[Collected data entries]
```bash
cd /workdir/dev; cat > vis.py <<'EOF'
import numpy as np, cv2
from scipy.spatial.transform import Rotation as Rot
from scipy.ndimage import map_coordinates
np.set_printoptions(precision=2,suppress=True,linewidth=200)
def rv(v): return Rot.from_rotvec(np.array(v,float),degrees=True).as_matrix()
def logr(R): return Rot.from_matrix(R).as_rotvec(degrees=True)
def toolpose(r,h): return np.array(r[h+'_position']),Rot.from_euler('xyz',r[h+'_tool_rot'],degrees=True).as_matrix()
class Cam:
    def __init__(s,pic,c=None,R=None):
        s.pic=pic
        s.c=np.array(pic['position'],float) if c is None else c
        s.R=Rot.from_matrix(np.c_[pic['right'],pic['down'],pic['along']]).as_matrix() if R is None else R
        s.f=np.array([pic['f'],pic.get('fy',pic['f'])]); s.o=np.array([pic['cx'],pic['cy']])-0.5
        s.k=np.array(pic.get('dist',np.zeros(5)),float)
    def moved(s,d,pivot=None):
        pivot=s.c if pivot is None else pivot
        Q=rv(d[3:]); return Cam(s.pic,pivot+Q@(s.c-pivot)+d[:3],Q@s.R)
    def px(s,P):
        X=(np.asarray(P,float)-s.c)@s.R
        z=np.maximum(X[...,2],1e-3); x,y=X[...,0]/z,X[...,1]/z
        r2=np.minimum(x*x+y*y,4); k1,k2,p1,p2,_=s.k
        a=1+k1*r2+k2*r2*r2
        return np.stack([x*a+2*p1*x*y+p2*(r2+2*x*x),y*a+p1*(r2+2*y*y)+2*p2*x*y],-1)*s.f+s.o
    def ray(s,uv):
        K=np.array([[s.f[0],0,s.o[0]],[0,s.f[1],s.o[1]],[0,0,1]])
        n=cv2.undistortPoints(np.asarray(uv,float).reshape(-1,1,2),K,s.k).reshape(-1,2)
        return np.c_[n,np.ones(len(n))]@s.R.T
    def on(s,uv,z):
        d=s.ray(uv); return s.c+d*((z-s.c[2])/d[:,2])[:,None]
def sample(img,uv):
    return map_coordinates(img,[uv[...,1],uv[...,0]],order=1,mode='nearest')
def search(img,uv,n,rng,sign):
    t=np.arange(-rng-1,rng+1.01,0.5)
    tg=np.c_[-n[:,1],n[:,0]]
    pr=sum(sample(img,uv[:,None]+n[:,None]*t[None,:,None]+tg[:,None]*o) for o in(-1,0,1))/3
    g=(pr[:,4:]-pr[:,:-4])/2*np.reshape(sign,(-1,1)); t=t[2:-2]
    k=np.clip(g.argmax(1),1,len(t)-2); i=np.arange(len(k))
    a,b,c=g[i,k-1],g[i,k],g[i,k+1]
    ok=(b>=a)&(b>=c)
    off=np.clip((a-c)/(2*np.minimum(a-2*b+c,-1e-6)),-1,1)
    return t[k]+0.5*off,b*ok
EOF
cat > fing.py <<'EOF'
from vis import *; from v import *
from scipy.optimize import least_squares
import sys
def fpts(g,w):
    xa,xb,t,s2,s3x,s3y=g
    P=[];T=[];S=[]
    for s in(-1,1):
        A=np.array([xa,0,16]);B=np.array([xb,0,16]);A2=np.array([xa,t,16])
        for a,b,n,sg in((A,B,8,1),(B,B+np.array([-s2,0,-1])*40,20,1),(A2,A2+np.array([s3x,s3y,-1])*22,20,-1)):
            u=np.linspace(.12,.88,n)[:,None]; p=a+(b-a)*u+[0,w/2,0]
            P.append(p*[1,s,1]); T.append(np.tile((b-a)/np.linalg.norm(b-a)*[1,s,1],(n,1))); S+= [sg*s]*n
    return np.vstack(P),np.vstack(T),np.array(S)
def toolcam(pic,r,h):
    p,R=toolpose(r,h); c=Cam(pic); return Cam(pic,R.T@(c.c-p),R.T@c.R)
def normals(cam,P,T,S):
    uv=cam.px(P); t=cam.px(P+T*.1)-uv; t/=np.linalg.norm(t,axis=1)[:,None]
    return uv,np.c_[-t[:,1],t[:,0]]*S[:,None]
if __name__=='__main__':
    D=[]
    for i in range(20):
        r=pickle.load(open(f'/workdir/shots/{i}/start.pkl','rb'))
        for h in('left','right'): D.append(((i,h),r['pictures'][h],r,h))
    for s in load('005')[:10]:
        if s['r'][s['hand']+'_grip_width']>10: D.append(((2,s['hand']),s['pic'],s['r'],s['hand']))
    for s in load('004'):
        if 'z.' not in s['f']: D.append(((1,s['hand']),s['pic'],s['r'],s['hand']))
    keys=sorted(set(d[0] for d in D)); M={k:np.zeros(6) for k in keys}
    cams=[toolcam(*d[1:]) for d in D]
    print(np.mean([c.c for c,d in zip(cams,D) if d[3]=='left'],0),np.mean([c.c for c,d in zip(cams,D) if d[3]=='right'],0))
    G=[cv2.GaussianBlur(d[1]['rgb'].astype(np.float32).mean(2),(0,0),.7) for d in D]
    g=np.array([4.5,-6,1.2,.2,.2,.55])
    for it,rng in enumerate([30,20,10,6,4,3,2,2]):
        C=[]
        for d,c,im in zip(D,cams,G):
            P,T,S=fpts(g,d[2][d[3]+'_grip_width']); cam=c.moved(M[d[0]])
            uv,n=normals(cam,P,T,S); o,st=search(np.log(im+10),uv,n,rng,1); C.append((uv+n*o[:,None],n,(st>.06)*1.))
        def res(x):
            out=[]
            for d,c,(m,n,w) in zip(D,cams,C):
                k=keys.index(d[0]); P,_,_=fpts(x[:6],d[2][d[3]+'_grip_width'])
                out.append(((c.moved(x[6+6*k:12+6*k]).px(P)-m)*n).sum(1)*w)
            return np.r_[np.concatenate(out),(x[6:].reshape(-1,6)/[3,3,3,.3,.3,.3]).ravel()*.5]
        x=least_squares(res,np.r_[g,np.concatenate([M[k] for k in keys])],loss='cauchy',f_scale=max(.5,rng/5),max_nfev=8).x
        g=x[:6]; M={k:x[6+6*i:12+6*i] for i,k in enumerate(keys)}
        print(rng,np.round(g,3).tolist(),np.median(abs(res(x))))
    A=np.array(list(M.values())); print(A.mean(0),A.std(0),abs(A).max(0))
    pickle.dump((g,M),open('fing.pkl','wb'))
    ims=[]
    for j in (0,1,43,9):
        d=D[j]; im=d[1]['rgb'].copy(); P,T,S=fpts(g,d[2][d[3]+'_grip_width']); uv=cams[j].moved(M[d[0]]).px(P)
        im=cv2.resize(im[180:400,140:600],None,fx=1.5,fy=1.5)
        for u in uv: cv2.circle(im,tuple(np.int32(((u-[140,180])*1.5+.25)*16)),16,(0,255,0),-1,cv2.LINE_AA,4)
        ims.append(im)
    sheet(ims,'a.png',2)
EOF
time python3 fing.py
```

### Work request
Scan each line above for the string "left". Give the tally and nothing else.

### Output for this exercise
2